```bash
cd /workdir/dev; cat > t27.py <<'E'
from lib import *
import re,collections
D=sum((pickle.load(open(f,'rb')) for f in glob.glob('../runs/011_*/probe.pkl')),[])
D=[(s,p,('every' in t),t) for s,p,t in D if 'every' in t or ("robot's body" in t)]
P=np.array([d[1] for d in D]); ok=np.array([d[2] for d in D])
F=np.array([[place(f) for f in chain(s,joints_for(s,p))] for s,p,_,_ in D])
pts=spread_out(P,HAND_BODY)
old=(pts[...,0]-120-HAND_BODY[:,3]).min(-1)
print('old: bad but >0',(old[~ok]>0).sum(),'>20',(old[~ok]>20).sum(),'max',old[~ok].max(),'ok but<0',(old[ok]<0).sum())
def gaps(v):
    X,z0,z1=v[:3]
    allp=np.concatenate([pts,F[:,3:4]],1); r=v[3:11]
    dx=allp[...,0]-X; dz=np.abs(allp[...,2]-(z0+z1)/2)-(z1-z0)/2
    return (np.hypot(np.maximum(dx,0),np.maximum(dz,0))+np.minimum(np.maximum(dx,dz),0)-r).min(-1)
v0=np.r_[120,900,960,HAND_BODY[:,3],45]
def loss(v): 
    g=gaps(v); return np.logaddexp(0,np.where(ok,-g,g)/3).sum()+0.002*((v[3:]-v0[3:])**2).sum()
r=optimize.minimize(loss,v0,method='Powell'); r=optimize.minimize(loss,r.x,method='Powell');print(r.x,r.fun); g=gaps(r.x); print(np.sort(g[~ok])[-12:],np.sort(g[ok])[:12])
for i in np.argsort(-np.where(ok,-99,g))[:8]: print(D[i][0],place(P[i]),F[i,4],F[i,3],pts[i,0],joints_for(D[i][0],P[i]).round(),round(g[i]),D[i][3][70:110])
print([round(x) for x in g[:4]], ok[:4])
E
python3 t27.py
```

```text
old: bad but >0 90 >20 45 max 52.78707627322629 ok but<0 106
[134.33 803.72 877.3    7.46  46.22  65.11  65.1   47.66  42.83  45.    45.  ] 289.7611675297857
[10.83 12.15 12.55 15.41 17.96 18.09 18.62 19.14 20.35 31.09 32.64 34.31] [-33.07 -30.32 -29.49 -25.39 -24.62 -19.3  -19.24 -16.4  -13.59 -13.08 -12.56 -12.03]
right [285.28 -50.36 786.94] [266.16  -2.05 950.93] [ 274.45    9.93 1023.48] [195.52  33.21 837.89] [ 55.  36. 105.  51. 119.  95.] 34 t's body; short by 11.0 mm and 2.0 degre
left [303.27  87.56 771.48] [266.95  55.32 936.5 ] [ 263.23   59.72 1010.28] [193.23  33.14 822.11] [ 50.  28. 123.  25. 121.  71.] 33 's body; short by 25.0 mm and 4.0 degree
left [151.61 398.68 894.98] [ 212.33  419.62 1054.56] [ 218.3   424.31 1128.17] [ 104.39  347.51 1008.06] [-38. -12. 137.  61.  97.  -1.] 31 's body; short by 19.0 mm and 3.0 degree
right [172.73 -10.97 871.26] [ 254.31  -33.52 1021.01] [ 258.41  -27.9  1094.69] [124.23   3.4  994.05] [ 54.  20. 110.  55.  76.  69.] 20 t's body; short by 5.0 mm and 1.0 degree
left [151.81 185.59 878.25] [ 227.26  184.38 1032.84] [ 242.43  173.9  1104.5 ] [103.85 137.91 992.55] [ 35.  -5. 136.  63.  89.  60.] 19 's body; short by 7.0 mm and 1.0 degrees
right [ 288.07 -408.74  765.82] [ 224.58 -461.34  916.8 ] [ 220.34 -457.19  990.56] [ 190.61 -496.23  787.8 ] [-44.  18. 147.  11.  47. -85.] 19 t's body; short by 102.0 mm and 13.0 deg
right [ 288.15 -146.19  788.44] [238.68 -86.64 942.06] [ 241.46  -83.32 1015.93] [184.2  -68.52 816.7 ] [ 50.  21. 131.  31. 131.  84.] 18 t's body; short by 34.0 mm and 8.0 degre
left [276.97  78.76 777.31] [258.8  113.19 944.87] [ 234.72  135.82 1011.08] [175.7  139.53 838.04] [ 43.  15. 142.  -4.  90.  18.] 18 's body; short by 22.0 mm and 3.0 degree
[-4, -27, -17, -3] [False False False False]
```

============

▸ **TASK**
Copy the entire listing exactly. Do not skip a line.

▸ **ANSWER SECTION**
```bash
cd /workdir/dev; cat > t27.py <<'E'
from lib import *
import re,collections
D=sum((pickle.load(open(f,'rb')) for f in glob.glob('../runs/011_*/probe.pkl')),[])
D=[(s,p,('every' in t),t) for s,p,t in D if 'every' in t or ("robot's body" in t)]
P=np.array([d[1] for d in D]); ok=np.array([d[2] for d in D])
F=np.array([[place(f) for f in chain(s,joints_for(s,p))] for s,p,_,_ in D])
pts=spread_out(P,HAND_BODY)
old=(pts[...,0]-120-HAND_BODY[:,3]).min(-1)
print('old: bad but >0',(old[~ok]>0).sum(),'>20',(old[~ok]>20).sum(),'max',old[~ok].max(),'ok but<0',(old[ok]<0).sum())
def gaps(v):
    X,z0,z1=v[:3]
    allp=np.concatenate([pts,F[:,3:4]],1); r=v[3:11]
    dx=allp[...,0]-X; dz=np.abs(allp[...,2]-(z0+z1)/2)-(z1-z0)/2
    return (np.hypot(np.maximum(dx,0),np.maximum(dz,0))+np.minimum(np.maximum(dx,dz),0)-r).min(-1)
v0=np.r_[120,900,960,HAND_BODY[:,3],45]
def loss(v): 
    g=gaps(v); return np.logaddexp(0,np.where(ok,-g,g)/3).sum()+0.002*((v[3:]-v0[3:])**2).sum()
r=optimize.minimize(loss,v0,method='Powell'); r=optimize.minimize(loss,r.x,method='Powell');print(r.x,r.fun); g=gaps(r.x); print(np.sort(g[~ok])[-12:],np.sort(g[ok])[:12])
for i in np.argsort(-np.where(ok,-99,g))[:8]: print(D[i][0],place(P[i]),F[i,4],F[i,3],pts[i,0],joints_for(D[i][0],P[i]).round(),round(g[i]),D[i][3][70:110])
print([round(x) for x in g[:4]], ok[:4])
E
python3 t27.py
```

```text
old: bad but >0 90 >20 45 max 52.78707627322629 ok but<0 106
[134.33 803.72 877.3    7.46  46.22  65.11  65.1   47.66  42.83  45.    45.  ] 289.7611675297857
[10.83 12.15 12.55 15.41 17.96 18.09 18.62 19.14 20.35 31.09 32.64 34.31] [-33.07 -30.32 -29.49 -25.39 -24.62 -19.3  -19.24 -16.4  -13.59 -13.08 -12.56 -12.03]
right [285.28 -50.36 786.94] [266.16  -2.05 950.93] [ 274.45    9.93 1023.48] [195.52  33.21 837.89] [ 55.  36. 105.  51. 119.  95.] 34 t's body; short by 11.0 mm and 2.0 degre
left [303.27  87.56 771.48] [266.95  55.32 936.5 ] [ 263.23   59.72 1010.28] [193.23  33.14 822.11] [ 50.  28. 123.  25. 121.  71.] 33 's body; short by 25.0 mm and 4.0 degree
left [151.61 398.68 894.98] [ 212.33  419.62 1054.56] [ 218.3   424.31 1128.17] [ 104.39  347.51 1008.06] [-38. -12. 137.  61.  97.  -1.] 31 's body; short by 19.0 mm and 3.0 degree
right [172.73 -10.97 871.26] [ 254.31  -33.52 1021.01] [ 258.41  -27.9  1094.69] [124.23   3.4  994.05] [ 54.  20. 110.  55.  76.  69.] 20 t's body; short by 5.0 mm and 1.0 degree
left [151.81 185.59 878.25] [ 227.26  184.38 1032.84] [ 242.43  173.9  1104.5 ] [103.85 137.91 992.55] [ 35.  -5. 136.  63.  89.  60.] 19 's body; short by 7.0 mm and 1.0 degrees
right [ 288.07 -408.74  765.82] [ 224.58 -461.34  916.8 ] [ 220.34 -457.19  990.56] [ 190.61 -496.23  787.8 ] [-44.  18. 147.  11.  47. -85.] 19 t's body; short by 102.0 mm and 13.0 deg
right [ 288.15 -146.19  788.44] [238.68 -86.64 942.06] [ 241.46  -83.32 1015.93] [184.2  -68.52 816.7 ] [ 50.  21. 131.  31. 131.  84.] 18 t's body; short by 34.0 mm and 8.0 degre
left [276.97  78.76 777.31] [258.8  113.19 944.87] [ 234.72  135.82 1011.08] [175.7  139.53 838.04] [ 43.  15. 142.  -4.  90.  18.] 18 's body; short by 22.0 mm and 3.0 degree
[-4, -27, -17, -3] [False False False False]
```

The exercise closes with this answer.